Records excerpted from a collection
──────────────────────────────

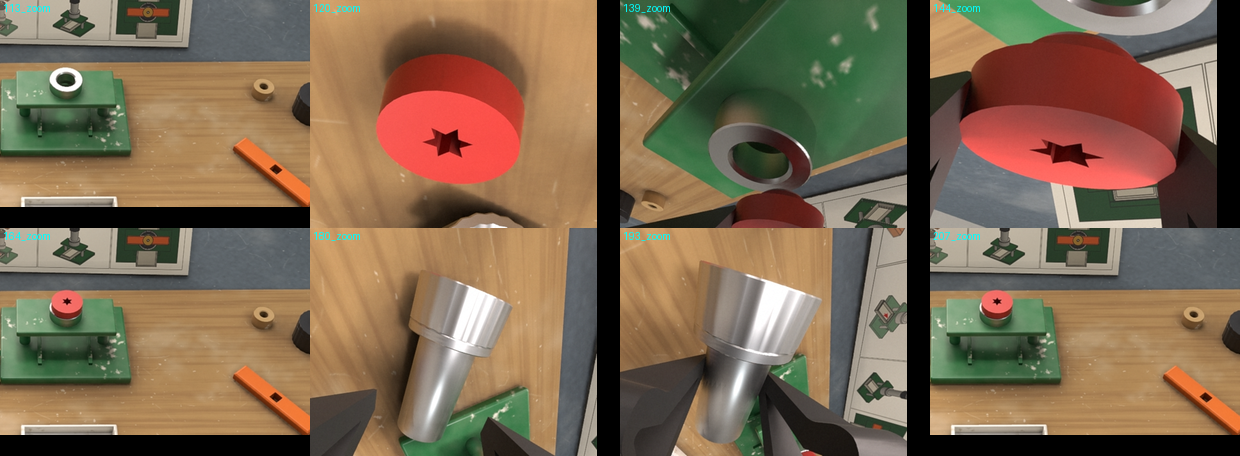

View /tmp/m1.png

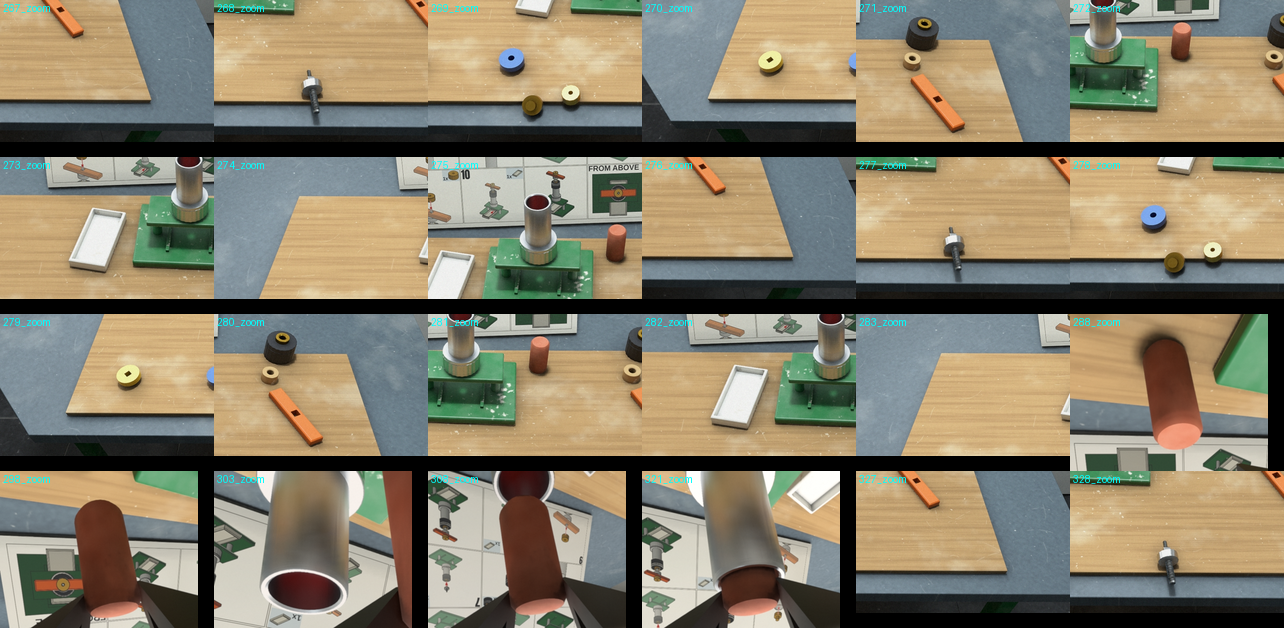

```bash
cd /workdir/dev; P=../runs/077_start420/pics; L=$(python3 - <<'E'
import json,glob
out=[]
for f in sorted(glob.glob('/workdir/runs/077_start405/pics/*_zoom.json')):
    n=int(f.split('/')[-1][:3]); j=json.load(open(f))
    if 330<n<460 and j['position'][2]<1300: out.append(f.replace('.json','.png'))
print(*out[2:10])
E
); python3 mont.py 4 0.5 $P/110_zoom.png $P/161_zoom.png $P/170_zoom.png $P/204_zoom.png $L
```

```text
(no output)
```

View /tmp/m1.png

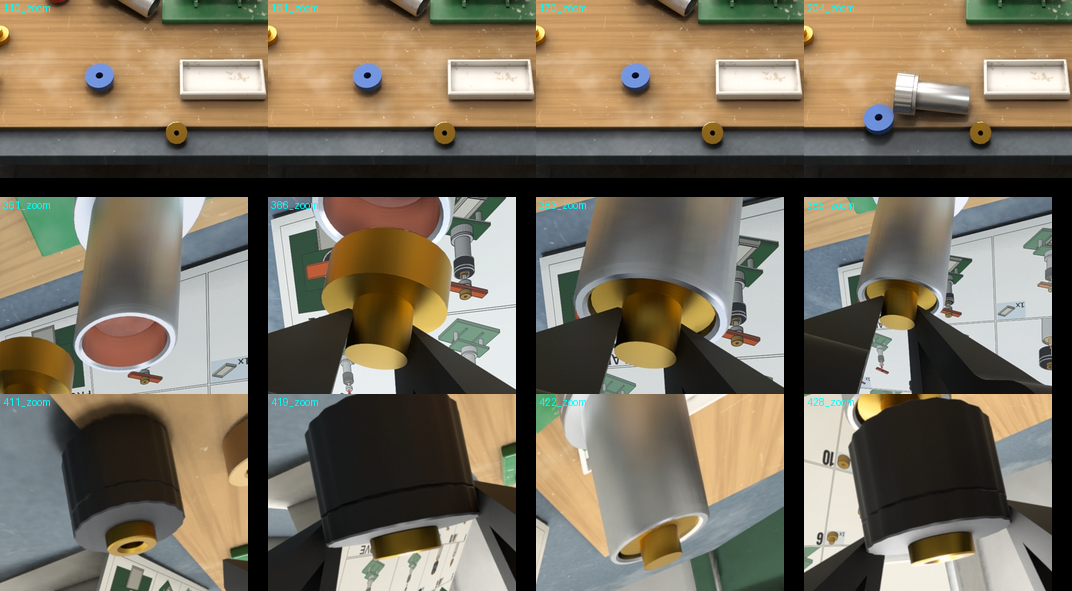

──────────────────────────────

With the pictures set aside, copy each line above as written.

View /tmp/m1.png


```bash
cd /workdir/dev; P=../runs/077_start420/pics; L=$(python3 - <<'E'
import json,glob
out=[]
for f in sorted(glob.glob('/workdir/runs/077_start405/pics/*_zoom.json')):
    n=int(f.split('/')[-1][:3]); j=json.load(open(f))
    if 330<n<460 and j['position'][2]<1300: out.append(f.replace('.json','.png'))
print(*out[2:10])
E
); python3 mont.py 4 0.5 $P/110_zoom.png $P/161_zoom.png $P/170_zoom.png $P/204_zoom.png $L
```

```text
(no output)
```

View /tmp/m1.png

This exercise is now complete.